YILDIRAY ÇİÇEK / TÜRKGÜN

Dün, görsel ve sosyal medyanın gündemini MHP Lideri Sayın Devlet Bahçeli’nin eski İçişleri Bakanı ve şimdiki AK Parti milletvekili olan Süleyman Soylu’ya sahip çıkması şekillendirdi. Bugün ve sonrası günler içinde bu konu gündemde kalacak ve tartışmalara konu malzemesi olacak gözükmektedir. Muhalefet ve onun medyasının Süleyman Soylu’ya karşı İçişleri Bakanı olduğu günden bugüne kadar bir kuyruk acısının olduğu muhakkak. Çünkü onunla ilgili nasıl bir kuyruk acıları varsa, Süleyman Soylu İçişleri Bakanlığından ayrılıp, daha sessiz ve sade bir siyasi hayata geçmesine rağmen hala onunla ilgili gündem yaratmaları devam etmektedir. Her konuyu ona bağlıyorlar, her olayın altından onu çıkarmaya çalışıyorlar.

Aslında HD(P)KK ile ittifak ve işbirliği yapan muhalefetin bilinçaltını, teröristbaşı Murat Karayılan’ın “Adını anmak istemediğim Süleyman Soylu mu, soysuz mu? Süleyman Soylu tahriş ediyor, böyle İçişleri Bakanı olmaz” sözleri oluşturuyor.

MHP Lideri Sayın Devlet Bahçeli de bu bilinçaltını bildiği için “Sayın Süleyman Soylu Türk milletine mal olmuş, bakanlığı döneminde koltuğunda bir saniye oturmayarak dağ tepe demeden dolaşmış, bölücü terör örgütüne kök söktürmüştür. Bu itibarla Milliyetçi Hareket Partisi vefanın ve siyasi ahlakın bir gereği olarak Sayın Süleyman Soylu’nun sonuna kadar arkasındadır.” şeklinde açıklama yapmıştır. Bu vurgusu, açıklaması içinde yer alan ana omurgayı oluşturuyor.

Süleyman Soylu’nun terörle mücadele konusundaki duruşu, MHP’nin vefasında ve siyasi ahlakında karşılık bulan bir erdemdir.

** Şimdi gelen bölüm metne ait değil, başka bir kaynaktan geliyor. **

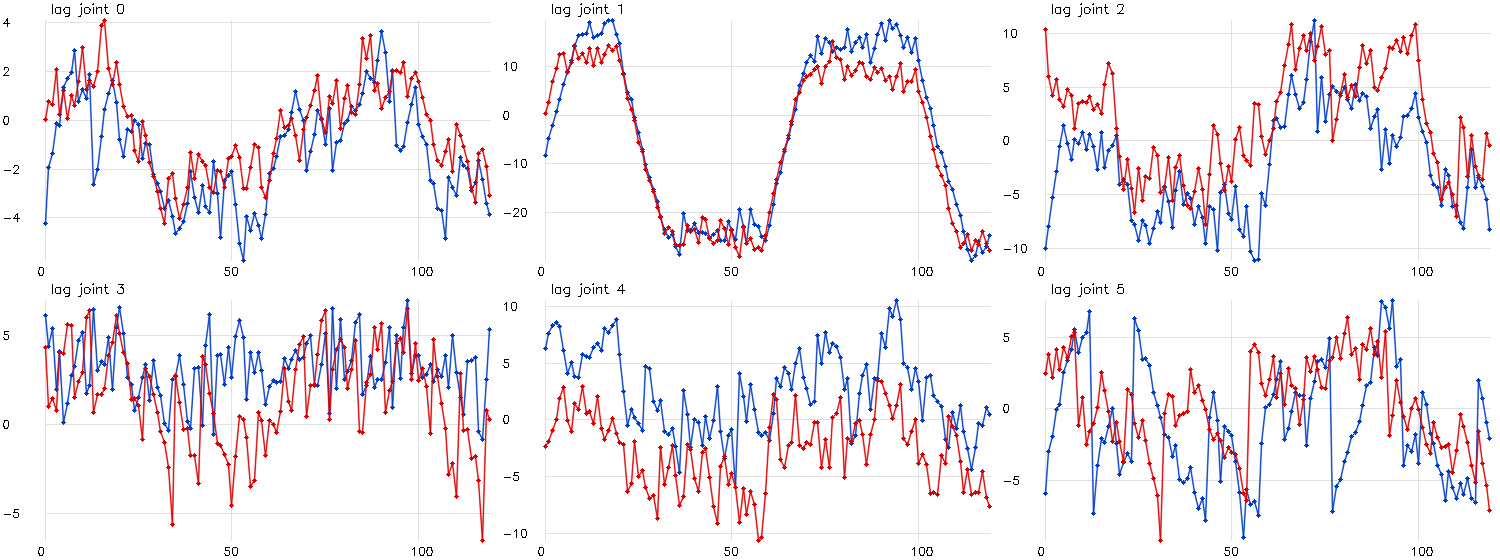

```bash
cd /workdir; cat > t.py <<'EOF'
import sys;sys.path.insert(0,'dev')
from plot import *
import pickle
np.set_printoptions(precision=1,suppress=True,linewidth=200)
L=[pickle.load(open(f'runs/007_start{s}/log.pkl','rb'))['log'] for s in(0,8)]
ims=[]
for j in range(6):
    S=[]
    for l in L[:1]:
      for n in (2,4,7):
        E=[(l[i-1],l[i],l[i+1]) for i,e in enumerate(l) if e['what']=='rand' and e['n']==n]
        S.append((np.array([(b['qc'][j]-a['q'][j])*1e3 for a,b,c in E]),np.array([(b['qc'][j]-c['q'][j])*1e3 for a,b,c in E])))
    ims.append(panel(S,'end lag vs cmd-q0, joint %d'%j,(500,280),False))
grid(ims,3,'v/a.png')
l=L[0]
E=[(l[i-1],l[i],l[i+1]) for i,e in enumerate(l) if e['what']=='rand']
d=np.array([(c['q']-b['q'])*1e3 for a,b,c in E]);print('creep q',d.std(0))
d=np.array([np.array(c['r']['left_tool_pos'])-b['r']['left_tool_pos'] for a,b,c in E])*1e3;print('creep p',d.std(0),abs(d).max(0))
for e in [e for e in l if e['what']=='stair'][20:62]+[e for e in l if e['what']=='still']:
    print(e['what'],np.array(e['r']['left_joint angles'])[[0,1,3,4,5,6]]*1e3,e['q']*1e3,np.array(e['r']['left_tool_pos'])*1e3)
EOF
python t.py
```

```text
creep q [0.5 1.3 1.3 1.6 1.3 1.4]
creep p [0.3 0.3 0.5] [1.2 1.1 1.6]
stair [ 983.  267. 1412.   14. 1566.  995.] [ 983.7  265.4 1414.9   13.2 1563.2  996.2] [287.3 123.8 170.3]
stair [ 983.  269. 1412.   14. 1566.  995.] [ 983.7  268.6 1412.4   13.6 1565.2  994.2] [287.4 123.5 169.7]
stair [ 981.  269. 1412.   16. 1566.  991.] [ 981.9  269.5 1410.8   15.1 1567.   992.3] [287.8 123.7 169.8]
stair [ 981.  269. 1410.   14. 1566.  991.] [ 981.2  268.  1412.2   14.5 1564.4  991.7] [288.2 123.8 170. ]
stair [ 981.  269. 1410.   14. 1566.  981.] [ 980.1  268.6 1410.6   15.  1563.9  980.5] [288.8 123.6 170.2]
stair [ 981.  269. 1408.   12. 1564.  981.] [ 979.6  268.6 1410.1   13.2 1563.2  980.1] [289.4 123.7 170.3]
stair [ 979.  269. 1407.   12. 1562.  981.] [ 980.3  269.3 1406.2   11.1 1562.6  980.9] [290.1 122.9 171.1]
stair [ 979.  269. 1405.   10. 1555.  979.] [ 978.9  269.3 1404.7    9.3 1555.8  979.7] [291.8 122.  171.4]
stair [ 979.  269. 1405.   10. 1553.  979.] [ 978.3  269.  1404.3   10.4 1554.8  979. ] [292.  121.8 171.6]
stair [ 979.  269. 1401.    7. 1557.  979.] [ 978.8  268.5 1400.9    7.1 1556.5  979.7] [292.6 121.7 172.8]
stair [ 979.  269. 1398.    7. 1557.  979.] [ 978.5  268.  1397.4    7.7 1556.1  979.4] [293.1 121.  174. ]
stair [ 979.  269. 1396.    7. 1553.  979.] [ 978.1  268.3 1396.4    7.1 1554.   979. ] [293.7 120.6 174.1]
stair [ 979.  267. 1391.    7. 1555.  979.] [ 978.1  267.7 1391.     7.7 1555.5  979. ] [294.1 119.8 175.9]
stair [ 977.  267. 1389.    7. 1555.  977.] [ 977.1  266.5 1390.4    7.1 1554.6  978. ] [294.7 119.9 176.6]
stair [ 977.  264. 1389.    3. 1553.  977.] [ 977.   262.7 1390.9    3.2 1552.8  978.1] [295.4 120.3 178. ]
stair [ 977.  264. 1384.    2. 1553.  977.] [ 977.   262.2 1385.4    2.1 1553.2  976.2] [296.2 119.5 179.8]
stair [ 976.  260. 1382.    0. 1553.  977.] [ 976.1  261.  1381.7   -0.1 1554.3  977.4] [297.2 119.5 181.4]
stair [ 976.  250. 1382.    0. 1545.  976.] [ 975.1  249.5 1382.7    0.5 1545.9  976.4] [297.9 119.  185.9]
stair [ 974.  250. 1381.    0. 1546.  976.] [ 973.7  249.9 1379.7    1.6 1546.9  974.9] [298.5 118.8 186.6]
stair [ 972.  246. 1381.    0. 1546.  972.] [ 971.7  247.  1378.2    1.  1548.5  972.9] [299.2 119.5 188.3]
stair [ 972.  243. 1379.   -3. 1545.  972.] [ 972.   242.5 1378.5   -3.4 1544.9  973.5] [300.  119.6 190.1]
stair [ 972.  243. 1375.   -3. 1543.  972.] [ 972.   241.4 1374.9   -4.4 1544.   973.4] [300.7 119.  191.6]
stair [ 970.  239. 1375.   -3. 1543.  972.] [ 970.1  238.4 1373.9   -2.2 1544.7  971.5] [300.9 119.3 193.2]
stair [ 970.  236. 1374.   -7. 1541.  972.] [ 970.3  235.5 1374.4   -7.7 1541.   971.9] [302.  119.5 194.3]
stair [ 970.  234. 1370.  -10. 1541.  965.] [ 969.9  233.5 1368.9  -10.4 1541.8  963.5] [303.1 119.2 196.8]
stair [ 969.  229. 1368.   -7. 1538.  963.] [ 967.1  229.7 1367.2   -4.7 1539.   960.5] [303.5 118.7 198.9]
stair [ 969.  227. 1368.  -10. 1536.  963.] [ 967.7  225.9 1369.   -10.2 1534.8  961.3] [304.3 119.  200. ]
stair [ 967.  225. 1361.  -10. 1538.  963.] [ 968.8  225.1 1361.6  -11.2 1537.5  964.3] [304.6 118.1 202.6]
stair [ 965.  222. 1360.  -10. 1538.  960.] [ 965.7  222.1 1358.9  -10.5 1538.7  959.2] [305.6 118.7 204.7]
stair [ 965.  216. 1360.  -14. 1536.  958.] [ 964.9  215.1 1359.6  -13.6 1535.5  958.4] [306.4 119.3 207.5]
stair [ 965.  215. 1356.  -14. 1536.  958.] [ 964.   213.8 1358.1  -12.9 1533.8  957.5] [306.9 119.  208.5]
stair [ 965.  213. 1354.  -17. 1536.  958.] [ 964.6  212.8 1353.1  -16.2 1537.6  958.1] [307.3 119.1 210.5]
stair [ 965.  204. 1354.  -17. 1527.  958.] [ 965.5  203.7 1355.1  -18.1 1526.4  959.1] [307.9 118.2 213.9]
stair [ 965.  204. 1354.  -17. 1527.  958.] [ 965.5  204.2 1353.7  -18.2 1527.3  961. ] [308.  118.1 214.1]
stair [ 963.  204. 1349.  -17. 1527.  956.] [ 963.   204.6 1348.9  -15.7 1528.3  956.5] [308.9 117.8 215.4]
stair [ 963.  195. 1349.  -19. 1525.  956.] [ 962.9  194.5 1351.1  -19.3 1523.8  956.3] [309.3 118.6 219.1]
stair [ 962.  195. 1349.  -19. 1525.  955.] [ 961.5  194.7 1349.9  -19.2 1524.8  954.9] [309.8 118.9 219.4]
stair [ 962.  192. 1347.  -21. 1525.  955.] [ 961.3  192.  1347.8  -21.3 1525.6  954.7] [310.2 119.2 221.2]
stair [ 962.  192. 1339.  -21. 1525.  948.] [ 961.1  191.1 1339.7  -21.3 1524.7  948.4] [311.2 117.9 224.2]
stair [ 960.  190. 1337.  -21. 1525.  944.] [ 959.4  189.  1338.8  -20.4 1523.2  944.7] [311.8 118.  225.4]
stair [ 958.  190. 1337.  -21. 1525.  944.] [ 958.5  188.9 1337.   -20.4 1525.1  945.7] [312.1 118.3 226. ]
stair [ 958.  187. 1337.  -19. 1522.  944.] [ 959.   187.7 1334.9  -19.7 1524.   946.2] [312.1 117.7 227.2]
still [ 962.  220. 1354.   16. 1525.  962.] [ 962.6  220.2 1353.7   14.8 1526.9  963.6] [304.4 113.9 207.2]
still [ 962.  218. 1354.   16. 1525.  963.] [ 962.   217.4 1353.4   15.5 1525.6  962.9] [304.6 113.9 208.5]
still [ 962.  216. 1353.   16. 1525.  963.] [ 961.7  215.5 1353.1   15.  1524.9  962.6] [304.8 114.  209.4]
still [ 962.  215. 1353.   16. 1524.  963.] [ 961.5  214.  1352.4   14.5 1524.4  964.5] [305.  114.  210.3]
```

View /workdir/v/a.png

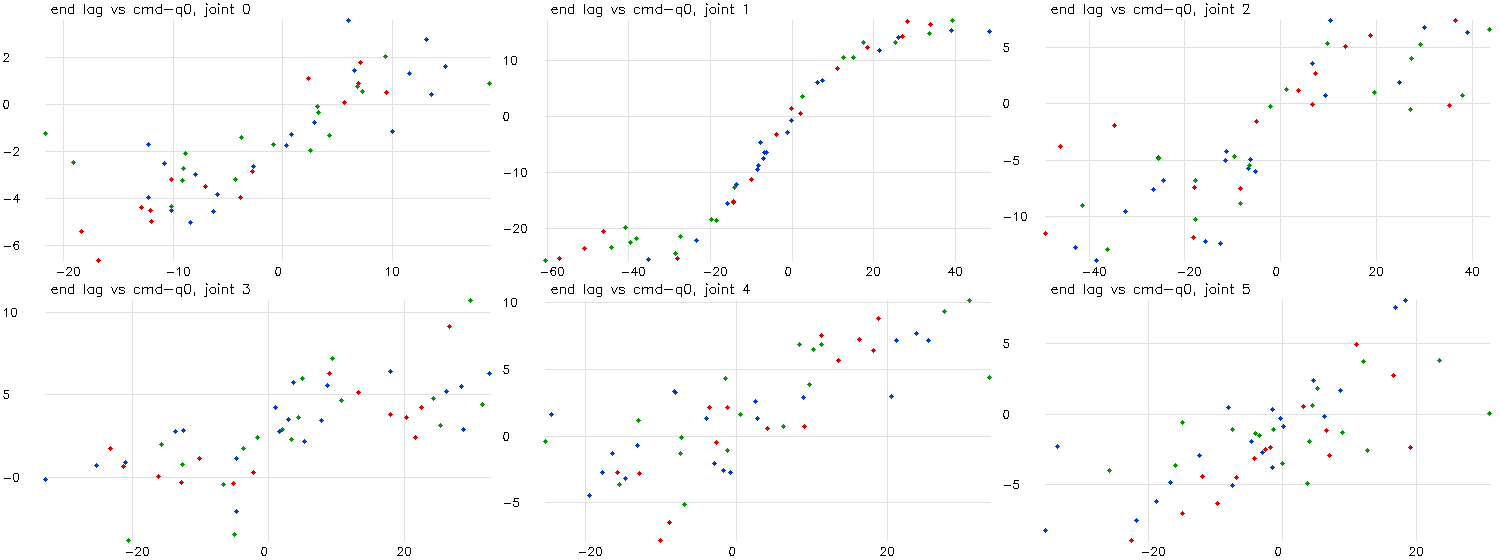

Terör örgütlerinin ve uzantılarının ona yönelik alerjisi ve halen devam eden saldırıları zaten MHP’nin de Süleyman Soylu konusunda duruşunu belirlemektedir. Muhalefetin ona karşı duruşunu da dirsek temasında olduğu terör örgütlerinin ona yönelik nefreti, kini belirlemektedir. Süleyman Soylu’ya saldırıların yoğunlaştığı bir zamanda, MHP Lideri Sayın Devlet Bahçeli’nin ona verdiği destekle birlikle terör örgütleriyle kirlenmiş muhalefetin oyununu da bozulmuştur. Hepsi de MHP Lideri Devlet Bahçeli’nin Süleyman Soylu’ya verdiği destek açıklamasını görünce ışık görmüş yarasaya, gözüne far tutulmuş tavşana döndüler.

Süleyman Soylu İçişleri Bakanı olarak görev başında iken yapılan saldırılar, görevden ayrıldıktan sonra sürmesi de bu konuda organize bir takip sistemi olduğunu göstermektedir.

Önü-arkası görünmeyen her olayı Süleyman Soylu’ya bağlama, Süleyman Soylu ile ondan sonra göreve gelen İçişleri Bakanı Ali Yerlikaya’nın kadrolarını çatıştırma fitnesi çok net gözüken bir propaganda sistemidir. Mesela buna bir örnek ise hainlere sahip çıkan eski emniyetçiler Sabri Uzun ve Hanefi Avcı hakkında idari mahkemenin verdiği kararda gösterdiler. CHP merkezli medya bu gelişmeyi “Süleyman Soylu rütbelerini söktü. Ali Yerlikaya taktı” şeklinde tek tip başlıkla sunarak gösterdi. Amaç kendi alerji duydukları Süleyman Soylu’ya onun halefi Ali Yerlikaya üzerinden çatışma atmosferi yaratmak… Süleyman Soylu’nun terörle mücadeledeki başarılı çizgisi bugün de başarılı şekilde sürdürülmektedir. Görüldüğü gibi terör örgütlerinin bilinçaltına göre hareket edenler yenilmeye her zaman mahkûm olmaktadır.

MHP Lideri Devlet Bahçeli’nin bu son vurgularına çok dikkat etmek lazımdır. Türk milletinin huzuru için mücadele eden, terörle mücadelede taviz vermeyen her zaman bizim baş tacımızdır.